Forget Me Not

by Taffy Cannon

Forget-me-nots

My paternal grandmother painted china and one of her most persistent and beautiful floral themes was the forget-me-not, clusters of tiny blue flowers that always seemed too exquisite and idealized to be real.  And yet…

When I became a gardener as an adult, I wanted to grow forget-me-nots, but they weren’t available locally, even in floriculturally diverse Southern California.  On several occasions I ordered baby plants from faraway nurseries, not precisely sure what variety my grandmother had painted, or if she had even painted from nature at all.  The plants were always tiny little things when they arrived, and I’m sorry to say that none of them survived to adulthood.  So I never knew if I’d had my finger on the real deal, or was just flirting with an imaginary floral friend.

Until.

One year, I planted a packet of mixed flower seeds directly into a garden bed.  It was called something like “Heralds of Spring” and included dozens of varieties, most of them only vaguely familiar to me.  I had no idea what to expect, and had to wait in most cases until something blossomed before I could identify the plant.
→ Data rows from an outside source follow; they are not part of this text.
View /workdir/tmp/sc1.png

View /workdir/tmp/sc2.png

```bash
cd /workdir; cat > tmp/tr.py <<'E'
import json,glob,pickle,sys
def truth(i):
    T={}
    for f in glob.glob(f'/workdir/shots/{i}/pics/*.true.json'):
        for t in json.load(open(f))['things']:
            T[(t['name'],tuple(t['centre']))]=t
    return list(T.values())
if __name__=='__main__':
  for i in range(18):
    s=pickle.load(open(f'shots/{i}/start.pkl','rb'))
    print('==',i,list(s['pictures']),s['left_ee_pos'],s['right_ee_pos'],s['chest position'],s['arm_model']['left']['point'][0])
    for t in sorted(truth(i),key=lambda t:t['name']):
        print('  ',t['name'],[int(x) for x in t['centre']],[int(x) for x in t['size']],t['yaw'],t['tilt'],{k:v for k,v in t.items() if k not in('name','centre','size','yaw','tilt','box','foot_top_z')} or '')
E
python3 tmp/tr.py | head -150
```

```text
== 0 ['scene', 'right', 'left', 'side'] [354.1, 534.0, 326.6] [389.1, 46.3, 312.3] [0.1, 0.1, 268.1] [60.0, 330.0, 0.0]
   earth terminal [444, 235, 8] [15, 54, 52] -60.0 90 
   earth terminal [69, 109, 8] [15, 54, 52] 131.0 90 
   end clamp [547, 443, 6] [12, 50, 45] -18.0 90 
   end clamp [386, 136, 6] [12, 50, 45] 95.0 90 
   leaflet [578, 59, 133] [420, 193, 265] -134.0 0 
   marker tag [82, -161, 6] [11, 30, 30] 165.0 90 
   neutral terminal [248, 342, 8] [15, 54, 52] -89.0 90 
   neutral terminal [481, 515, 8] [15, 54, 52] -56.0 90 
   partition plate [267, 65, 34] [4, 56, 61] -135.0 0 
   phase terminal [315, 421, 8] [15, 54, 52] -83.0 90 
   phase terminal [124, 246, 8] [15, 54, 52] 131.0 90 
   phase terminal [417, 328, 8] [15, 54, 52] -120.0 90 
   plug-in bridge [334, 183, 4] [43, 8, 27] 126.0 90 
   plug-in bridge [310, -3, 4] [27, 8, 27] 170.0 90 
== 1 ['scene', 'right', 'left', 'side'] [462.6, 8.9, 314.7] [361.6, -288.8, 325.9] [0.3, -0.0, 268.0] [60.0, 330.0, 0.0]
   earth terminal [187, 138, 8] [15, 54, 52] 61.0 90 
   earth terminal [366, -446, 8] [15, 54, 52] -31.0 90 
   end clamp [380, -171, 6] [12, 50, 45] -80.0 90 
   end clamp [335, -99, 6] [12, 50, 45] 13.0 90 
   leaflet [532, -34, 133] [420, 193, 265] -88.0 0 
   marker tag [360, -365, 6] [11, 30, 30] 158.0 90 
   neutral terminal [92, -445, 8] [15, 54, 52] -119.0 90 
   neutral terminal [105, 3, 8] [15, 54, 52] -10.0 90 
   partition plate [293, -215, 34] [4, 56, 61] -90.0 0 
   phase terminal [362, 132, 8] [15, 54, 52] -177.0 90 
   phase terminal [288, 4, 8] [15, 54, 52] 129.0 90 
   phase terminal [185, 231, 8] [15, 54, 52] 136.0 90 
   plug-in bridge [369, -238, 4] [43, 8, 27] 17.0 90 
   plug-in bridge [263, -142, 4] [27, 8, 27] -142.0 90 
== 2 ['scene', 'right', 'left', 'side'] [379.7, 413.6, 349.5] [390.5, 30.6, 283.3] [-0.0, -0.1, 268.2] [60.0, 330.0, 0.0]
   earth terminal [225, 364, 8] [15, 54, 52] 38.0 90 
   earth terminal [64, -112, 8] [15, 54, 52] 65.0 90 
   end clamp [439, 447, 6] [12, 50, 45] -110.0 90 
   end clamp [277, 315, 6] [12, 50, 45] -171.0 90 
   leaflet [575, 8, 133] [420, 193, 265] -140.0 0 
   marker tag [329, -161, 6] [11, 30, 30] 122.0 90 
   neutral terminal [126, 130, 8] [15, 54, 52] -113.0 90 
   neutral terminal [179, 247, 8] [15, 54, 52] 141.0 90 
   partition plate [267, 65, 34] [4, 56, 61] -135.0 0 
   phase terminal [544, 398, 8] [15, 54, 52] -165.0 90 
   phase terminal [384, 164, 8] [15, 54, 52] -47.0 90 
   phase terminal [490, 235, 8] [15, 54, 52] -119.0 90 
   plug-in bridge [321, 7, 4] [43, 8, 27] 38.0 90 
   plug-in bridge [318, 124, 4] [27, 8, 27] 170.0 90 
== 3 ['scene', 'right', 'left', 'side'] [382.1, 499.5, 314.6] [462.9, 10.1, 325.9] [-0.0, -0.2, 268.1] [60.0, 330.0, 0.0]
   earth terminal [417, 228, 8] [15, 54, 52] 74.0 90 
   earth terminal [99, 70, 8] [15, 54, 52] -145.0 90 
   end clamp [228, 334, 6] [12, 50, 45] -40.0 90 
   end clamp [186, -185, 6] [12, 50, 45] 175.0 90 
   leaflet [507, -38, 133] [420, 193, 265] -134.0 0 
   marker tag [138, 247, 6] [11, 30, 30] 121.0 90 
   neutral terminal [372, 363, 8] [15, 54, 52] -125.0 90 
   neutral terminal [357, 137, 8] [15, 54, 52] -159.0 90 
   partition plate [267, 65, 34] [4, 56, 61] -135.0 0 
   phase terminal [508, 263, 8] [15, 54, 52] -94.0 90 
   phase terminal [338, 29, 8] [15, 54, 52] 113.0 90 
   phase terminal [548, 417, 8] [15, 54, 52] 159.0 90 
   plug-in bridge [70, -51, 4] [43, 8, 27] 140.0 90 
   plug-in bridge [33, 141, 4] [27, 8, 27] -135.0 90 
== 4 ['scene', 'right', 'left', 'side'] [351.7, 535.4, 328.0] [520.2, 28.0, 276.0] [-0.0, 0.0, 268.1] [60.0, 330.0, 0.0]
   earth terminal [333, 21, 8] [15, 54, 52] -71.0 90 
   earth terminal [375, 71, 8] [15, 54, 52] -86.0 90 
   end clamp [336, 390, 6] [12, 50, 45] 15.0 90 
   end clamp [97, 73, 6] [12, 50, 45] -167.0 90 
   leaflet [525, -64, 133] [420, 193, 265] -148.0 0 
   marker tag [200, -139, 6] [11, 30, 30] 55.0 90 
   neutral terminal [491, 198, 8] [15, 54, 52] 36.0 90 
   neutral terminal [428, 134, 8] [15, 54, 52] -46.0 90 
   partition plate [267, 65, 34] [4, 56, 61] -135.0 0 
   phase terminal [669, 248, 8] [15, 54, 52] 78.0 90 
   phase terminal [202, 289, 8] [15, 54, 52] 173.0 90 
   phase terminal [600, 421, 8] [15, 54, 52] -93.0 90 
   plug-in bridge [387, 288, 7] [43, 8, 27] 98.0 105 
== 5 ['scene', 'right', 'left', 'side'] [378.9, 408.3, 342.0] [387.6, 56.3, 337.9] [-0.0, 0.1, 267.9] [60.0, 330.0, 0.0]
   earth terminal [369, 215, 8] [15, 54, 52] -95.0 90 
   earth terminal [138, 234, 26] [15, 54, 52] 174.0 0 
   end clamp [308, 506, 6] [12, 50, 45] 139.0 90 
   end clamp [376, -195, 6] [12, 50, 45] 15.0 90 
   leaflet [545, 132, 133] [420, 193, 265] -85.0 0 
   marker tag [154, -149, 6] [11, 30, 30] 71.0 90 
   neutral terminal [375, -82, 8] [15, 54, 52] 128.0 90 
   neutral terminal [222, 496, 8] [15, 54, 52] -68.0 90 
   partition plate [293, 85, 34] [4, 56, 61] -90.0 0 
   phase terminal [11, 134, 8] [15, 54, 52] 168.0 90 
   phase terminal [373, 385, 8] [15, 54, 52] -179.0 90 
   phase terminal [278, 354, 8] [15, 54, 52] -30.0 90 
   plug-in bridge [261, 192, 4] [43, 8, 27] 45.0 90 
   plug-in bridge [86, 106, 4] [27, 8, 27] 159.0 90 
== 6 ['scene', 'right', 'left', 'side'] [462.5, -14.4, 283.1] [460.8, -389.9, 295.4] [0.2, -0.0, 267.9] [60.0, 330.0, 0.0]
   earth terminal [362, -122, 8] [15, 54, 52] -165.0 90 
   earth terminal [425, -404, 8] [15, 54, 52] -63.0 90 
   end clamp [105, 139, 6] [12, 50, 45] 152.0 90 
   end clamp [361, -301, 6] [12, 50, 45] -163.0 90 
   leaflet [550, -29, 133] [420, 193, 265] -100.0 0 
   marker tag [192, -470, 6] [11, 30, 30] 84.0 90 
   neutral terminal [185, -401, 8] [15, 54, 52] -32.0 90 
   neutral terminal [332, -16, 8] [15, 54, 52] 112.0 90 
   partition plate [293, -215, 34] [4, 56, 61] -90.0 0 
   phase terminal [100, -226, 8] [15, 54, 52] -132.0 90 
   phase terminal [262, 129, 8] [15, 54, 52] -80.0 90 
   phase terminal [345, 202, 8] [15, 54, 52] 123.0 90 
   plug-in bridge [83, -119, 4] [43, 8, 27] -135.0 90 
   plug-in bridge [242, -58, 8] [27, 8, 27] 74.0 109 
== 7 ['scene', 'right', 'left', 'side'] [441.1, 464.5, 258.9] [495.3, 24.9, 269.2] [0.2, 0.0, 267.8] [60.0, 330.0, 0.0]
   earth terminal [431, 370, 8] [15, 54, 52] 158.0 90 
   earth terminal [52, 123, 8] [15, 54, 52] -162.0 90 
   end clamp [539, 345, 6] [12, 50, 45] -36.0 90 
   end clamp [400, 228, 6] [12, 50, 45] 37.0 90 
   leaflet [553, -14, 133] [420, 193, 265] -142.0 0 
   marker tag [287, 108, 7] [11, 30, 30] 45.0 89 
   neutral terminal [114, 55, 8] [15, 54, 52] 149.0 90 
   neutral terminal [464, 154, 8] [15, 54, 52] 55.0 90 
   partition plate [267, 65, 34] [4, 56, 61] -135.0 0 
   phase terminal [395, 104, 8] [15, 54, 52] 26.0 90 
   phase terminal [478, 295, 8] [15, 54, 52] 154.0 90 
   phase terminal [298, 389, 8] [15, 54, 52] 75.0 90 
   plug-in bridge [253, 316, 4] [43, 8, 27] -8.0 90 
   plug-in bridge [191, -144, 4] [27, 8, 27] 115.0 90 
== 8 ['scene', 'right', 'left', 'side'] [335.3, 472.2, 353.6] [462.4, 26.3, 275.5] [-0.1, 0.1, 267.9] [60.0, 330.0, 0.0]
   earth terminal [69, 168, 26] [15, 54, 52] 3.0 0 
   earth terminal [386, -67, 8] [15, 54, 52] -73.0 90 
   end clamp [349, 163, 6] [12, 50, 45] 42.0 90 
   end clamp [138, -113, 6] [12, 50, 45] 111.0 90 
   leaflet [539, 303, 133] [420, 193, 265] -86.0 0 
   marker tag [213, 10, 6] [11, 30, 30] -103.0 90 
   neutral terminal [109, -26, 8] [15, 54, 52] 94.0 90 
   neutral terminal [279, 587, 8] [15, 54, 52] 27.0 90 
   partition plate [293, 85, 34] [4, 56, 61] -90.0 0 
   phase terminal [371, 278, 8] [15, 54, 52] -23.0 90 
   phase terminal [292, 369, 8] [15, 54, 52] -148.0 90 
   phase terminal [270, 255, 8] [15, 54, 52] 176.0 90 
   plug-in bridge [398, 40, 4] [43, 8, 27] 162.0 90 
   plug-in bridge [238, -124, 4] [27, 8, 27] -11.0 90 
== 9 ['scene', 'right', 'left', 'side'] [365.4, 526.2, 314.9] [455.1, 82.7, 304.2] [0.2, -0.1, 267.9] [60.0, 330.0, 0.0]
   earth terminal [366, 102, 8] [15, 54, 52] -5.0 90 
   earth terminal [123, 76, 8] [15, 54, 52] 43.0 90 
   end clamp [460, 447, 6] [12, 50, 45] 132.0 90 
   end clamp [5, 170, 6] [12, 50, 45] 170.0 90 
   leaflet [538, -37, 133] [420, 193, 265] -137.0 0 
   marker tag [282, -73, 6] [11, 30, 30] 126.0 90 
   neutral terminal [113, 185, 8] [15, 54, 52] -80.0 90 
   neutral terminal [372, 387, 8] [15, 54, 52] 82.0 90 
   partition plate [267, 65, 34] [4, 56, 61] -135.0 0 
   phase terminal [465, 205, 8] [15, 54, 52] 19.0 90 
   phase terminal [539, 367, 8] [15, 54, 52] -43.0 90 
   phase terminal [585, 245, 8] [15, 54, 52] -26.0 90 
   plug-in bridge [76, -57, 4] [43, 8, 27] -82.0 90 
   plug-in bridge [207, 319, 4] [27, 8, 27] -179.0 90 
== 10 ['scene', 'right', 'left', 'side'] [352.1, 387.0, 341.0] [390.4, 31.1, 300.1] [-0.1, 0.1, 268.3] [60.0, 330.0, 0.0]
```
Some odd little bushy plants with soft green leaves puzzled me as they grew to maturity.  Then one day their tiny flowers opened and I realized that I had inadvertently grown exactly what I’d been searching for all those years.  Forget-me-nots were blooming in my garden, the same ones that graced the tea service and serving dishes protected behind glass in my china cabinet.  What’s more, these flowers were every bit as exquisite in their living version as in the porcelain classics.  Purely by accident, I had introduced myosotis into my garden, and it’s been there ever since.

Those original forget-me-nots have passed through countless new generations since then.  They bloom profusely and reseed freely, scattering their sweet blossoms and gentle foliage beneath rose bushes and throughout perennial beds.  They’re annuals, technically, though in this frost-free climate plants will generally last for a couple of years before wearing out.  When they go to seed, they create sticky little pods that cling to anything they touch, and thus they travel to new sections of the garden via boots and pantlegs and cat paws.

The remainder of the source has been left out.